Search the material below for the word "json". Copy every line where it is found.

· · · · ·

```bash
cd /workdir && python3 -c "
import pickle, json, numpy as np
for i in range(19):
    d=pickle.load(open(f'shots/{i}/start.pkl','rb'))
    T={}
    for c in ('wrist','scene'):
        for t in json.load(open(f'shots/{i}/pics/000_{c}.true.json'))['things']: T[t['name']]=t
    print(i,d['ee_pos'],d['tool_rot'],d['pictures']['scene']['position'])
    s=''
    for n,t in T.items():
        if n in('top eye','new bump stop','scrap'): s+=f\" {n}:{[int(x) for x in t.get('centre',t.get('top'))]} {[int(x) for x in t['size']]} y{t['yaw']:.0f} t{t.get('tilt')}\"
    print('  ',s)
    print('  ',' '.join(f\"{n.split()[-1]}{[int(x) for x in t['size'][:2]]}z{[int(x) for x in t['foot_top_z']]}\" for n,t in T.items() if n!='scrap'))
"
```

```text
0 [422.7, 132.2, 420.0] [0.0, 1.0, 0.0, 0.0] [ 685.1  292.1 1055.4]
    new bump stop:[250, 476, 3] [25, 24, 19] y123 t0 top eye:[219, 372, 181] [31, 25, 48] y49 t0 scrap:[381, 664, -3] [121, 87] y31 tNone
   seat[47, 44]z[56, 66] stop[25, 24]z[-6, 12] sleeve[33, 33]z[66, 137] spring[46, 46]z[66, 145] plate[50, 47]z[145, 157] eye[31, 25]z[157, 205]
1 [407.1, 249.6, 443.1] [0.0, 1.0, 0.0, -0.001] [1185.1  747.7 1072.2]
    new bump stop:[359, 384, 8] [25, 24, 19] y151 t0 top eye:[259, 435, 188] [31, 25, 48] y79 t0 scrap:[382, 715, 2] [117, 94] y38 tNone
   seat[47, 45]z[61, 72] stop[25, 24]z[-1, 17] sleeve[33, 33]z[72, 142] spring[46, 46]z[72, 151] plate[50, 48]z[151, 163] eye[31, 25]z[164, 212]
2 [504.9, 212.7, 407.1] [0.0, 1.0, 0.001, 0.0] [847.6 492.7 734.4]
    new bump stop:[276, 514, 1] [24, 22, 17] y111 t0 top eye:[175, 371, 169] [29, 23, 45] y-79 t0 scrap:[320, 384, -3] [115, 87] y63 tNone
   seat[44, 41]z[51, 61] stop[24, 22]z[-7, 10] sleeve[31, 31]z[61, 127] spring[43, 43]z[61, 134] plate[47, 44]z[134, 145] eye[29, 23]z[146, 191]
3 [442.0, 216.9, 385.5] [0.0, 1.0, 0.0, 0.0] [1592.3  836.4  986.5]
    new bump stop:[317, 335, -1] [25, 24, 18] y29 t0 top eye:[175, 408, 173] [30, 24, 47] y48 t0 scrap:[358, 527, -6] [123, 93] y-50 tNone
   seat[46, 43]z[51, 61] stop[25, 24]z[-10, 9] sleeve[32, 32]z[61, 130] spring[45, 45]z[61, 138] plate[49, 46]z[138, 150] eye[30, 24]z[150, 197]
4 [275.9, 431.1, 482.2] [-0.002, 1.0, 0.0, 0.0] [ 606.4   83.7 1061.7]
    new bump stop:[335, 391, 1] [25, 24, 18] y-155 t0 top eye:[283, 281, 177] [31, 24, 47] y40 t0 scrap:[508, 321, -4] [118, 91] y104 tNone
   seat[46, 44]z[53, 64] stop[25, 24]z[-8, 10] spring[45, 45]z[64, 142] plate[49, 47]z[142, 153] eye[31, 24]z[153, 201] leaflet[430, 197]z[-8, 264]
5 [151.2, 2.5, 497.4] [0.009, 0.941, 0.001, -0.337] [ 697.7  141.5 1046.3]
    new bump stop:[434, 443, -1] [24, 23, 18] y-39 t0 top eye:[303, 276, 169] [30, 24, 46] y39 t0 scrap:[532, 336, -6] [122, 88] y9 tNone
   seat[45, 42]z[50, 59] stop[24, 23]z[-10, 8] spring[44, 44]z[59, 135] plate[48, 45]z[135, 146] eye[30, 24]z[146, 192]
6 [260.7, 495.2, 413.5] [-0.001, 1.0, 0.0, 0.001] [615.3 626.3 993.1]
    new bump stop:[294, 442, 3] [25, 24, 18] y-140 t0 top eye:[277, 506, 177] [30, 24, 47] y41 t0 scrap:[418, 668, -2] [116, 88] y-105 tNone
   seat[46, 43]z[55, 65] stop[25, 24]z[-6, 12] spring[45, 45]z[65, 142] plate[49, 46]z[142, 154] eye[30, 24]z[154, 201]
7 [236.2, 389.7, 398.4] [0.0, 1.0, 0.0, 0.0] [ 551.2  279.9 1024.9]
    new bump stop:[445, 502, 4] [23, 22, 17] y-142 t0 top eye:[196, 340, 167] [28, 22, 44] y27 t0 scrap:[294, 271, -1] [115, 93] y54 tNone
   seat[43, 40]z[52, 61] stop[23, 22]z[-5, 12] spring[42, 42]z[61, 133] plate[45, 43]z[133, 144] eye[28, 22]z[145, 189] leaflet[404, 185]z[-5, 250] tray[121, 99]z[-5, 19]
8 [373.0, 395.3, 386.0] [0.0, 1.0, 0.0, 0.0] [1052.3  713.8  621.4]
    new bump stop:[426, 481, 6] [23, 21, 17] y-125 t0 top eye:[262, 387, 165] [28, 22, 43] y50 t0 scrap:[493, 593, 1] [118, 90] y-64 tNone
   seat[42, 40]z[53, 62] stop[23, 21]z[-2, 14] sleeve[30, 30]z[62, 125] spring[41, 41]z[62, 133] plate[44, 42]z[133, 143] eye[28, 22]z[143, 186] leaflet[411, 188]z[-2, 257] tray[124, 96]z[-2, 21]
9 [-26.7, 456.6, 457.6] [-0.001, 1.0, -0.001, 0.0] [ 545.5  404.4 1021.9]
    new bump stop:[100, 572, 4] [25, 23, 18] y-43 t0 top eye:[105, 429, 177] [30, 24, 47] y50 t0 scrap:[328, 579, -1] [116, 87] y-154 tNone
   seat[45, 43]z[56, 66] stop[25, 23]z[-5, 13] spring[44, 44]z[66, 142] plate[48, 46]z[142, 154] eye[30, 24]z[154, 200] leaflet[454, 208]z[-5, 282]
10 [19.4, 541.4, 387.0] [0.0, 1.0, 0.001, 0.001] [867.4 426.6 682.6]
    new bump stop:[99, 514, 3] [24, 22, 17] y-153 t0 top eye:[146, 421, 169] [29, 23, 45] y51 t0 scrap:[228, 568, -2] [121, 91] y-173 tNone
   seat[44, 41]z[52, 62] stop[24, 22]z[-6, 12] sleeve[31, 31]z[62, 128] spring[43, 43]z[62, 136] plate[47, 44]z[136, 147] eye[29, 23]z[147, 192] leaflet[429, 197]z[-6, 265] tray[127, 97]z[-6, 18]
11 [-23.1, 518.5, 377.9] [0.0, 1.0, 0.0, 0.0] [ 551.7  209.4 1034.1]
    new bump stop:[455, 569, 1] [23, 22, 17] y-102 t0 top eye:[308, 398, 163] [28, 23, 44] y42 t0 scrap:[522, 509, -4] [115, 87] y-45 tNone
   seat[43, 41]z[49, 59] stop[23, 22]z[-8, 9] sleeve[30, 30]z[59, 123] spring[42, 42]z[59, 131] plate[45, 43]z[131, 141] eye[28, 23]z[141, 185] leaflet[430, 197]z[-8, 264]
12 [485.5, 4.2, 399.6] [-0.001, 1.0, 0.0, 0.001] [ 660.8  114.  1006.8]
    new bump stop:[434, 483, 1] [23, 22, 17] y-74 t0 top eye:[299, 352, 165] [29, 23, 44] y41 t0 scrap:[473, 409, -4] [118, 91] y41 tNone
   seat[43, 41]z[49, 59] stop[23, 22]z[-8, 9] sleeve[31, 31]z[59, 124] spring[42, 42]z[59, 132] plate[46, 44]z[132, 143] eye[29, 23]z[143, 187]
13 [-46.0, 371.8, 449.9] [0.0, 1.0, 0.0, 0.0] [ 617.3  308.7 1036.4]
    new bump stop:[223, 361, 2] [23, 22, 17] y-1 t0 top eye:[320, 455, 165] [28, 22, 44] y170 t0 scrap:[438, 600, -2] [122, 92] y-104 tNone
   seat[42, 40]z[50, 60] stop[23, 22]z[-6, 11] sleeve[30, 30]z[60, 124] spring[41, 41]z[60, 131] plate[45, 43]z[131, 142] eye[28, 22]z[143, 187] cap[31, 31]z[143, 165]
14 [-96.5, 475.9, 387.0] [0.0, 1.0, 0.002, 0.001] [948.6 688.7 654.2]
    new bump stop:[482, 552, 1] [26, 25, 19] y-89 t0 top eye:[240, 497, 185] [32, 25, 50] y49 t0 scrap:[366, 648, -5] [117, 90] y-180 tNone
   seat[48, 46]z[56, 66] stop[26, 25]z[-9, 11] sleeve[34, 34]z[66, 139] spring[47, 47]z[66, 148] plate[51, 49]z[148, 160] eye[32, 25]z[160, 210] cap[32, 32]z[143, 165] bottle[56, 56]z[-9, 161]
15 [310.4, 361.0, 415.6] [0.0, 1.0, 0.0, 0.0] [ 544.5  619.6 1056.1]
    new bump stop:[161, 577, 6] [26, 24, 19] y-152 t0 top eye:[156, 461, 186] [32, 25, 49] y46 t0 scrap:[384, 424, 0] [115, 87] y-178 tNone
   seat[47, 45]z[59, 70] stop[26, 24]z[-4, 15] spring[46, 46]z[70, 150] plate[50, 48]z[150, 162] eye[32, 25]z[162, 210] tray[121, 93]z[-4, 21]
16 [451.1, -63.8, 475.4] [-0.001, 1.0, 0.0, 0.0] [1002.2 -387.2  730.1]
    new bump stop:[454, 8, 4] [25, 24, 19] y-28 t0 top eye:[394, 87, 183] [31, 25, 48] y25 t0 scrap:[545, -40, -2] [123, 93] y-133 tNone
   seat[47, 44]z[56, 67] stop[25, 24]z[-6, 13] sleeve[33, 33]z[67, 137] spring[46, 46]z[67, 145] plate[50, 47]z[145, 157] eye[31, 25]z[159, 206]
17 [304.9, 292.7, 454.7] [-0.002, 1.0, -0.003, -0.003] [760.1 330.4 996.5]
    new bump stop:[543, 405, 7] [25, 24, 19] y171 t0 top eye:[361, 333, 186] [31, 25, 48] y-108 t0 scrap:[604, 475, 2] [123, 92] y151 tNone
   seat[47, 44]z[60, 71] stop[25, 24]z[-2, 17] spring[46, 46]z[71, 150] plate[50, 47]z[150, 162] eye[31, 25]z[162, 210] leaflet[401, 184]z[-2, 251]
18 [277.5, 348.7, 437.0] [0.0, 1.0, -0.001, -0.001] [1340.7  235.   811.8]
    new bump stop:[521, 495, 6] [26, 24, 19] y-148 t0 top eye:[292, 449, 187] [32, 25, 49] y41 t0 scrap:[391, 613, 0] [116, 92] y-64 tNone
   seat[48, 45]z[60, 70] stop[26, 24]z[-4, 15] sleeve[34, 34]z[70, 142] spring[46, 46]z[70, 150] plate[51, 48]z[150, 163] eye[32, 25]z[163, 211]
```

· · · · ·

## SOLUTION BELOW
import pickle, json, numpy as np
        for t in json.load(open(f'shots/{i}/pics/000_{c}.true.json'))['things']: T[t['name']]=t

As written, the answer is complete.